The ideal solution would be new water flows to add to the hydrologic cycle, and promising new scientific discoveries and technologies are holding out that possibility. But mainstream geologists have long contended that water is a fixed, non-renewable resource; and vested interests are happy to profit from that limiting proposition. Declaring water “the new oil,” an investor class of “Water Barons” —including wealthy billionaire tycoons, megabanks, mega-funds and investment powerhouses — has cornered the market by buying up water rights and water infrastructure everywhere. As Jo-Shing Yang, author of “Solving Global Water Crises,” wrote in a 2012 article titled “The New ‘Water Barons’: Wall Street Mega-Banks are Buying up the World’s Water”:

Facing offers of millions of dollars in cash from Goldman Sachs, JPMorgan Chase, Citigroup, UBS, and other elite banks for their utilities and other infrastructure and municipal services, cities and states will find it extremely difficult to refuse these privatization offers.

For developing countries, the World Bank has in some cases made water privatization a condition of getting a loan

Competing Theories

Geologists say that all of the water on Earth, including the atmosphere, oceans, surface water and groundwater, participates in the natural system called the “hydrologic cycle,” a closed circuit in which water moves from the surface to the atmosphere and back again. Rainwater falls, becoming groundwater which collects in aquifers (underground layers of porous rock or sand), emerging as rivers and lakes, and evaporating into clouds to again become rain. New water called “juvenile water” may be added through volcanic activities, but this addition is considered to be negligible. 

The most widely held theory is that water arrived on the planet from comets or asteroids, since any water on Earth when it was first formed would have evaporated in the intense heat of its early atmosphere. One problem with that theory is that comet water is different from Earth water. It has a higher ratio of deuterium (“heavy water” with an extra neutron in it). Asteroids, too, are not a good fit for Earth’s water. 

A more likely theory gaining new attention is that Earth’s water comes largely from within. Minerals containing hydrogen and oxygen outgas water vapor (H2O) under intense pressure and heat from the lower mantle (the layer between Earth’s thin crust and its hot core).
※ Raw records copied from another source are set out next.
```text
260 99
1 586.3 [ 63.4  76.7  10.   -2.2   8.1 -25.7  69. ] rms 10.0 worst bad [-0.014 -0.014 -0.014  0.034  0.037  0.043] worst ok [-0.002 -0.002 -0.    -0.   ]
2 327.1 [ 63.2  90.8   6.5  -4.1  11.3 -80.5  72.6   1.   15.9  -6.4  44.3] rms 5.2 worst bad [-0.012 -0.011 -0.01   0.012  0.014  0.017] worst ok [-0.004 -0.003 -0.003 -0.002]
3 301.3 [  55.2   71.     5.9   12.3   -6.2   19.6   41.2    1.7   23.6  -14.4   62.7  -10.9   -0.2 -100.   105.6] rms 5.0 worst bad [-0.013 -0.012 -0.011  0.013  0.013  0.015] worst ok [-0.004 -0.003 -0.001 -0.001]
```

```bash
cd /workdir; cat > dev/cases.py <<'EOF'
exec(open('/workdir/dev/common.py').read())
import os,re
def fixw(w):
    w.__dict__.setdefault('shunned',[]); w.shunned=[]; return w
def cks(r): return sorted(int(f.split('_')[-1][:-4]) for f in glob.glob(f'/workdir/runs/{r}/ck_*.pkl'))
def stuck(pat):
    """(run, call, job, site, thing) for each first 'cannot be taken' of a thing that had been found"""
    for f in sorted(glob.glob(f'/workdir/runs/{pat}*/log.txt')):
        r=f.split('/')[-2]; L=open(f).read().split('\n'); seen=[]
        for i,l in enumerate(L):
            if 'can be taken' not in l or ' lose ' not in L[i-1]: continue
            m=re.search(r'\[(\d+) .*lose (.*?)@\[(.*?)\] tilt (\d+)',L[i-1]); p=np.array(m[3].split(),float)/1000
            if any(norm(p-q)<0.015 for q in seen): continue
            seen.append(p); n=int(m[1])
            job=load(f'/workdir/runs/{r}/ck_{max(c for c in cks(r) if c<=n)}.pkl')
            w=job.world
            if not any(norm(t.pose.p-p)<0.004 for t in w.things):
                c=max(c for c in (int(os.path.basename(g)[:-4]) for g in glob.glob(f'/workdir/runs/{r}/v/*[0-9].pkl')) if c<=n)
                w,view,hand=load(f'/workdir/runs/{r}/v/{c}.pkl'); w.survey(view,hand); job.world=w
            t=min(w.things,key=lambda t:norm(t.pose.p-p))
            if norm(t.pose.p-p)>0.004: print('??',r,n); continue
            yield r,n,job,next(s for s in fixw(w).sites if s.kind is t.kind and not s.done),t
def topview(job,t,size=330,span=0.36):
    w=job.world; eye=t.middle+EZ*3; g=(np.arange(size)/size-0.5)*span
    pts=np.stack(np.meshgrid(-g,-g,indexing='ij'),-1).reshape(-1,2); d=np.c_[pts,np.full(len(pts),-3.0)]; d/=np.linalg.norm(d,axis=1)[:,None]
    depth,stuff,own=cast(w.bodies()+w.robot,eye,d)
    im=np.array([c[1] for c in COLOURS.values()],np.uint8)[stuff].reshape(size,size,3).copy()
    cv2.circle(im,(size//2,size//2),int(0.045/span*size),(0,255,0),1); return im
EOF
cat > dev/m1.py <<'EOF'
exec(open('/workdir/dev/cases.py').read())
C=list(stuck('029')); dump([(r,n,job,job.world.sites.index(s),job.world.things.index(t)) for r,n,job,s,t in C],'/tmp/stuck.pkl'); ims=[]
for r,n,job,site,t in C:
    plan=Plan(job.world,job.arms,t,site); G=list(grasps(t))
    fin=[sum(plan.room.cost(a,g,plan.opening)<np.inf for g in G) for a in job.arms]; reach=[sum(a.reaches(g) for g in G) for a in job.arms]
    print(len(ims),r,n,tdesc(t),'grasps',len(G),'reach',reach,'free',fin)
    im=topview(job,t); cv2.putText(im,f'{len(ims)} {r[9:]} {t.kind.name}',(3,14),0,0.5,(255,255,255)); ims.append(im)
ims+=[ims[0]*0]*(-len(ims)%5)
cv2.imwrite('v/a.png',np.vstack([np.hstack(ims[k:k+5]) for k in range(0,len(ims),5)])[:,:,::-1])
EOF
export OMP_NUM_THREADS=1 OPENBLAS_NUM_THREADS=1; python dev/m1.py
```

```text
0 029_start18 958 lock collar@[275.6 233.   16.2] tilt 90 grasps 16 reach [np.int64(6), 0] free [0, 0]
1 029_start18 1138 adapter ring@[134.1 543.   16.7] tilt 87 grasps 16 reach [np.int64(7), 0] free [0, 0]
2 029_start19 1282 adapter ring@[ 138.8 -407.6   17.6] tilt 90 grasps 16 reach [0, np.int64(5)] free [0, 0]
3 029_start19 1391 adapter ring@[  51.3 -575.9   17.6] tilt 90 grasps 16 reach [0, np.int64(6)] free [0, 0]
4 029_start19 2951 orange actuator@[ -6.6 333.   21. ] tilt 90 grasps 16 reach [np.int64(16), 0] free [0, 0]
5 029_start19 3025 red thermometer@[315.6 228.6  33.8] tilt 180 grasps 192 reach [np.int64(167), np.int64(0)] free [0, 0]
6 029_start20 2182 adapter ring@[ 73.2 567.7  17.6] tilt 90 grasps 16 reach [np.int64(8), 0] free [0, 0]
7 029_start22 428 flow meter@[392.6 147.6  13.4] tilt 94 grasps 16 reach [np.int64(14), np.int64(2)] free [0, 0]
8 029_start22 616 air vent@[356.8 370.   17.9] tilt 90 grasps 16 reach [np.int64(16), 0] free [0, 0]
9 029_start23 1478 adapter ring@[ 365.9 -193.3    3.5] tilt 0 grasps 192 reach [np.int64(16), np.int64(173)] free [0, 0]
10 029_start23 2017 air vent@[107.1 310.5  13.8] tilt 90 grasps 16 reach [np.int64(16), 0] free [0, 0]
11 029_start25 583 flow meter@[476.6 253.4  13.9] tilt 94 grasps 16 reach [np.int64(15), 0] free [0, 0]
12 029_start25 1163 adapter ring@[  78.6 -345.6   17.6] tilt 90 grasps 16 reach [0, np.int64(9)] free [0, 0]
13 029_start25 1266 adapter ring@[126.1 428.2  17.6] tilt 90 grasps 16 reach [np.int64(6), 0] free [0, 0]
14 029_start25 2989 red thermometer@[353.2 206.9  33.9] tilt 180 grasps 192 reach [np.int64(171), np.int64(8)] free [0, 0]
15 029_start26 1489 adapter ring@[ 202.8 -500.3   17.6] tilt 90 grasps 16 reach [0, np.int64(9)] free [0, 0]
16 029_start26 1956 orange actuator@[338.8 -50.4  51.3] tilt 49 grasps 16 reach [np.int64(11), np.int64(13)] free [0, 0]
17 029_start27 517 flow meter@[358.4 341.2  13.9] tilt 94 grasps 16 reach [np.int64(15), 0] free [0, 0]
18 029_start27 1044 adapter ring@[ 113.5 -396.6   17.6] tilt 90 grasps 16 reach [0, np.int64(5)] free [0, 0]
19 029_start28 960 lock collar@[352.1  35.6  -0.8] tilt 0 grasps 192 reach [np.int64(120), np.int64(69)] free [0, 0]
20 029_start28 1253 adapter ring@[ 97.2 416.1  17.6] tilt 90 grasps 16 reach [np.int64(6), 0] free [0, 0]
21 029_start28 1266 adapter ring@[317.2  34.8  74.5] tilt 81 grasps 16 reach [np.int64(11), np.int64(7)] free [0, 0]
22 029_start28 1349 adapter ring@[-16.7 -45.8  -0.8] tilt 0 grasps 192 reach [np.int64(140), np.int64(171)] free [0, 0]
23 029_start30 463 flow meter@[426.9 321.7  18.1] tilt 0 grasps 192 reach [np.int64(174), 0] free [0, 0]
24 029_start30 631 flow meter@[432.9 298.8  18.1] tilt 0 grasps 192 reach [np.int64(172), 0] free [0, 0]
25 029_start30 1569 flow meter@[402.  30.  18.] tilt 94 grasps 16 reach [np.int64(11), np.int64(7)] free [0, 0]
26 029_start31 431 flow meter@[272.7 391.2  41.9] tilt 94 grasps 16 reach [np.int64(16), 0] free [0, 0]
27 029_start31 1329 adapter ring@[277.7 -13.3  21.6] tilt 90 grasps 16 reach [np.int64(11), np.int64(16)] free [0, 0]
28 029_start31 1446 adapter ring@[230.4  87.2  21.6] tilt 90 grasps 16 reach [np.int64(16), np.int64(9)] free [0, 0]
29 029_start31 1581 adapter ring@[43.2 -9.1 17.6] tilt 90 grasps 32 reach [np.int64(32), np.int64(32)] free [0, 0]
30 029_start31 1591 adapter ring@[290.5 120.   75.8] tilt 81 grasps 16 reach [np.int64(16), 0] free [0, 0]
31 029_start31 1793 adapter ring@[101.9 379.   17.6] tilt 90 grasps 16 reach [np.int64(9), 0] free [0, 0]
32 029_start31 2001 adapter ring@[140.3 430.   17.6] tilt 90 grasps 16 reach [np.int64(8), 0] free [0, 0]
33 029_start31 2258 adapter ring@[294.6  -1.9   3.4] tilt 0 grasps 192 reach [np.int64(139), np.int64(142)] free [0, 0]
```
Water emerges as steam and seeps outward under the centrifugal force of the spinning earth toward the crust, where it cools and seeps up through the fractured rock formations of the crust and the upper mantle. 

Studies over the past two decades have found evidence of several oceans’ worth of water locked up in rock as far down as 1,000 kilometers, challenging the assumption that water arrived from space after  Earth’s formation. A study reported in January 2017 based on isotopes from meteorites and the mantle found that water is unlikely to have arrived on icy comets after Earth formed.

Another study, reported in New Scientist the same month, showed that Earth’s huge store of water may have originated via chemical reactions in the mantle rather than coming from space. The researchers ran a computer simulation of reactions between liquid hydrogen and quartz in Earth’s upper mantle. The simulation showed that water forms within quartz but then cannot escape, so the pressure builds up – to such high levels that it could induce deep earthquakes. Rather than hydrogen bonding into the quartz crystal structure, as the researchers expected, it was found to disrupt the structure by bonding with oxygen. When the rock melts under intense heat, the water is released, forming water-rich regions below Earth’s surface. The researchers said that water formed in the mantle could reach the surface in various ways — for example via magma in the form of volcanic activity — and that water could still be being created deep inside the Earth today. If so, that means water is a renewable resource. 

New Technological Solutions

The challenge is drawing this deep water to the surface, but there are many verified cases of mountaintop wells that have gushed water for decades in arid lands. This water, which could not have come from the rainwater of the conventional hydrologic cycle, is variously called “deep-seated,” “juvenile” or “primary” water. It is now being located and tapped by enterprising hydrogeologists using technological innovations like those used in other extractive industries – but without their destructive impact on the environment. 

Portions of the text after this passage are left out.